"Flanar é ser vagabundo e refletir, é ser basbaque e comentar, ter o vírus da observação ligado ao da vadiagem. [...]. É vagabundagem? Talvez. Flanar é a distinção de perambular com inteligência."
É possível flanar pelo Rio hoje? Num momento em que a circulação pela cidade é tema cada vez mais questionado por seus próprios cidadãos, as palavras do escritor João do Rio (1881-1921) no clássico A alma encantadora das ruas (1910) parecem ressoar com mais força. Afinal, o pseudônimo definitivo do escritor João Paulo Barreto tem vida própria e é considerado hoje um dos mais importantes cronistas cariocas, autor de narrativas memoráveis das transformações urbanísticas e sociais vividas pelo Rio na belle époque, sob o governo do então prefeito Pereira Passos. Os paralelos possíveis entre os começos do século XX e XXI são muitos, e é sobre eles que conversamos com a socióloga Maria Alice Rezende, professora da Pontifícia Universidade Católica (PUC-Rio). Nesta quinta-feira (24), às 17h, ela falará na Biblioteca Nacional justamente sobre João do Rio, o dândi, o flâneur, o escritor, o jornalista e o observador. A palestra é parte do Ciclo de Conferências sobre os Construtores da Literatura Carioca, realizado pela BN e pela Academia Carioca de Letras até o final de janeiro de 2016.

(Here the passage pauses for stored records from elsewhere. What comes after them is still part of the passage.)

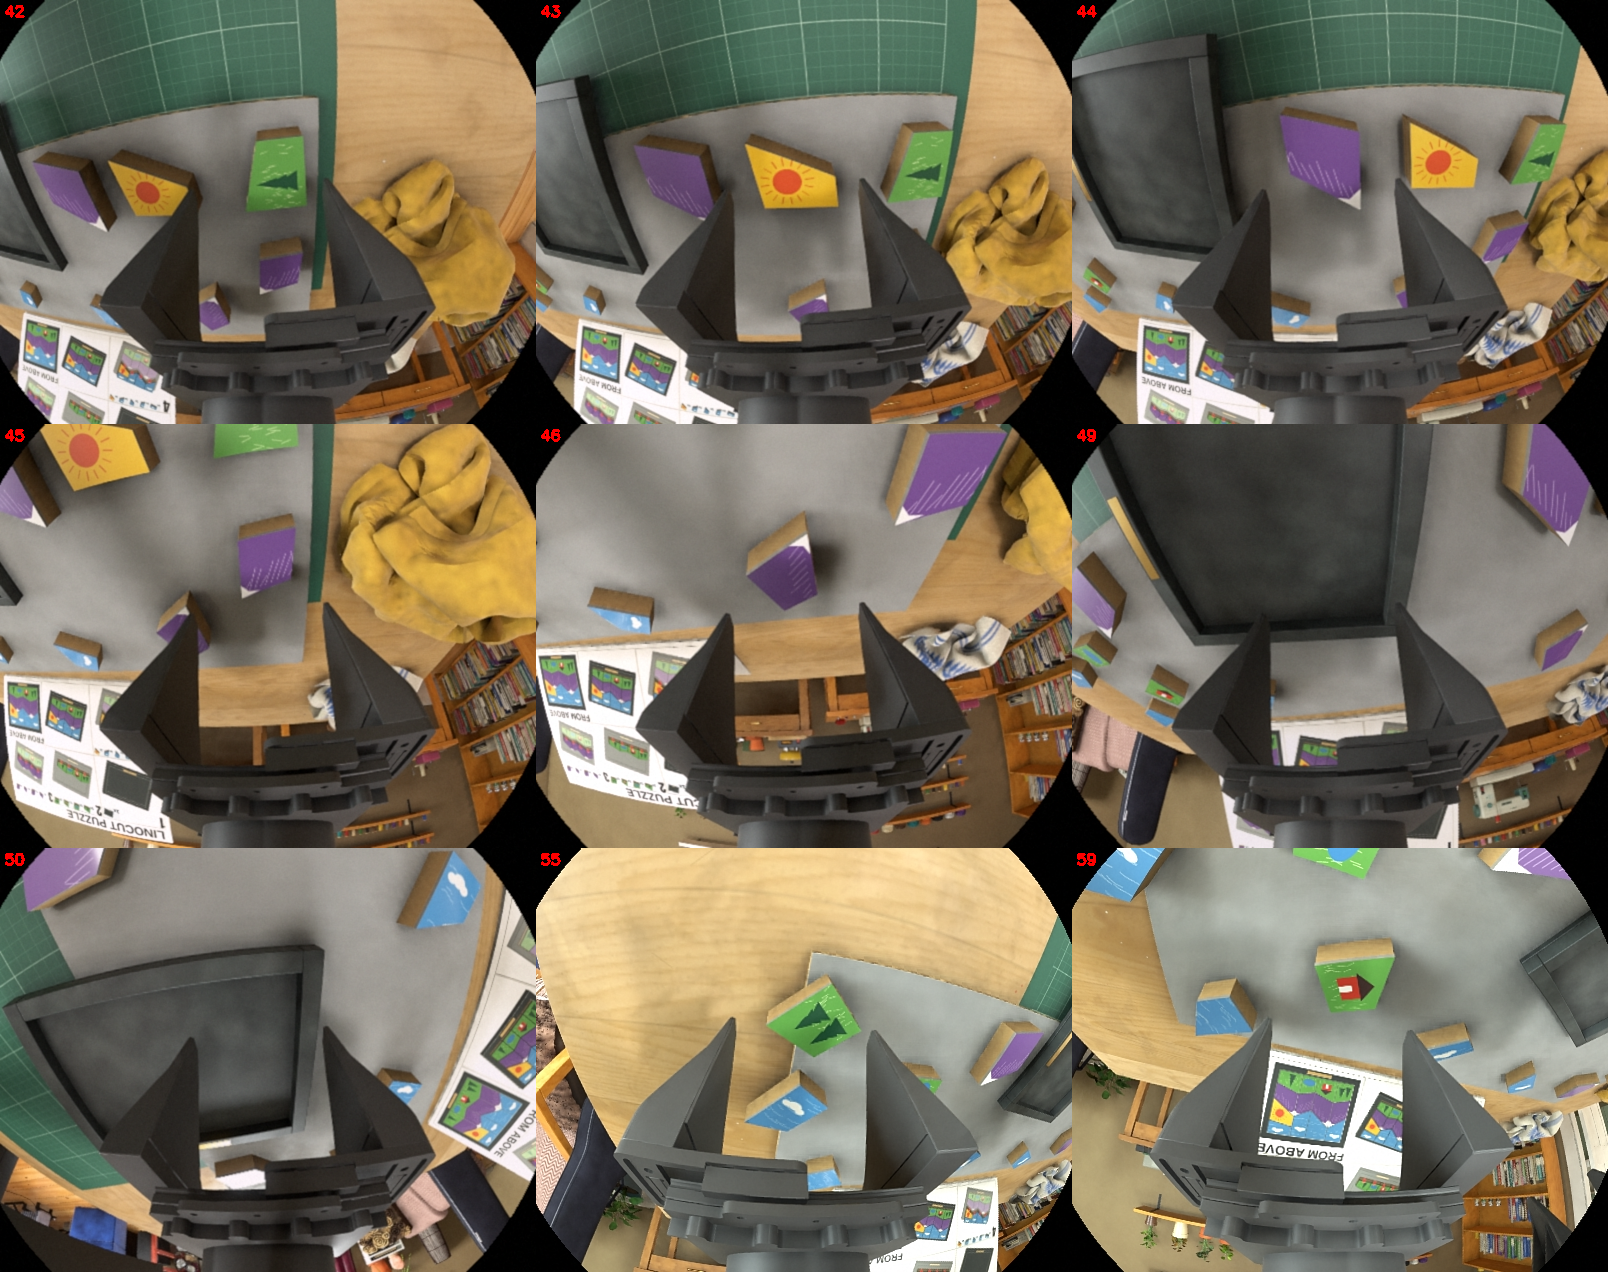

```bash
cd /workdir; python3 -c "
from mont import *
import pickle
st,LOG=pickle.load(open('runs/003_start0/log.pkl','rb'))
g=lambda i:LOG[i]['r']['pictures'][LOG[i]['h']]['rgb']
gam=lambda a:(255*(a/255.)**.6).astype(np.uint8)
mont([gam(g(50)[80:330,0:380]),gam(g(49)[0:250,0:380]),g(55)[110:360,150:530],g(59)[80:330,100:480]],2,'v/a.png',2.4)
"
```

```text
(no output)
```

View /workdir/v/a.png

Talvez seja possível construir aproximações entre esses dois momentos, sobretudo pelo tipo de intervenção urbanística que estamos assistindo. Mas penso que, mais importante do que as transformações materiais e subjetivas que estavam em curso à época em que João do Rio viveu, foi o “olhar”, a perspectiva que passou a presidir as narrativas sobre a cidade. Aquele foi um tempo em que os jornais se transformaram, com a profissionalização de redatores, repórteres, cronistas, chargistas — ou seja, com o aparecimento de um novo modo de observar e traduzir a cena urbana. Os relatórios de polícia, os relatos de viajantes, as cartas e, sobretudo, a literatura romântica — os modos convencionais de “dizer” a cidade — passaram a conviver com uma linguagem mais atenta ao efêmero, ao instante, ao escândalo, a tudo aquilo que poderia atrair os leitores de um jornal “pago”. É esse novo regime discursivo o que distingue o contexto em que João do Rio viveu e escreveu do momento atual e de outros períodos.
Pode-se dizer que ele construiu uma dentre as muitas “almas cariocas” que habitam o imaginário da nação. Porque, afinal, o dandy dos salões da belle époque — figura comumente associada a João do Rio — é tão reconhecidamente carioca quanto o praiano menino do Rio, de que falou Caetano Veloso. Há, portanto, camadas de significação atribuídas à alma do Rio de Janeiro, construídas em contextos diversos, que mantêm, inclusive, uma “conversa” entre si.
No caso de João do Rio, a ideia enfatizada é a de uma sociabilidade que provém do espaço público, da rua, da relação que se estabelece entre a vida subjetiva dos citadinos e a materialidade urbana a que estão expostos. Não mais o predomínio da sociabilidade dos sobrados; não ainda o espaço público representado pela praia: simplesmente a rua.
Flanar, para João do Rio, é percorrer as ruas com inteligência. O flâneur é um observador atento e analítico. Ele vê coisas que os outros não veem, ele reflete, deduz, traça o perfil físico e moral das ruas. O flâneur, portanto, não é um personagem datado e, sim, uma operação cognitiva, que recorta, da variedade dos fatos urbanos presenciados, aquilo que será estilizado e apresentado como uma tradução da cidade. Assim, turistas ou estrangeiros em uma determinada cidade podem experimentar a flanêrie, tal como ocorre com jovens “imaginosos” de todas as idades.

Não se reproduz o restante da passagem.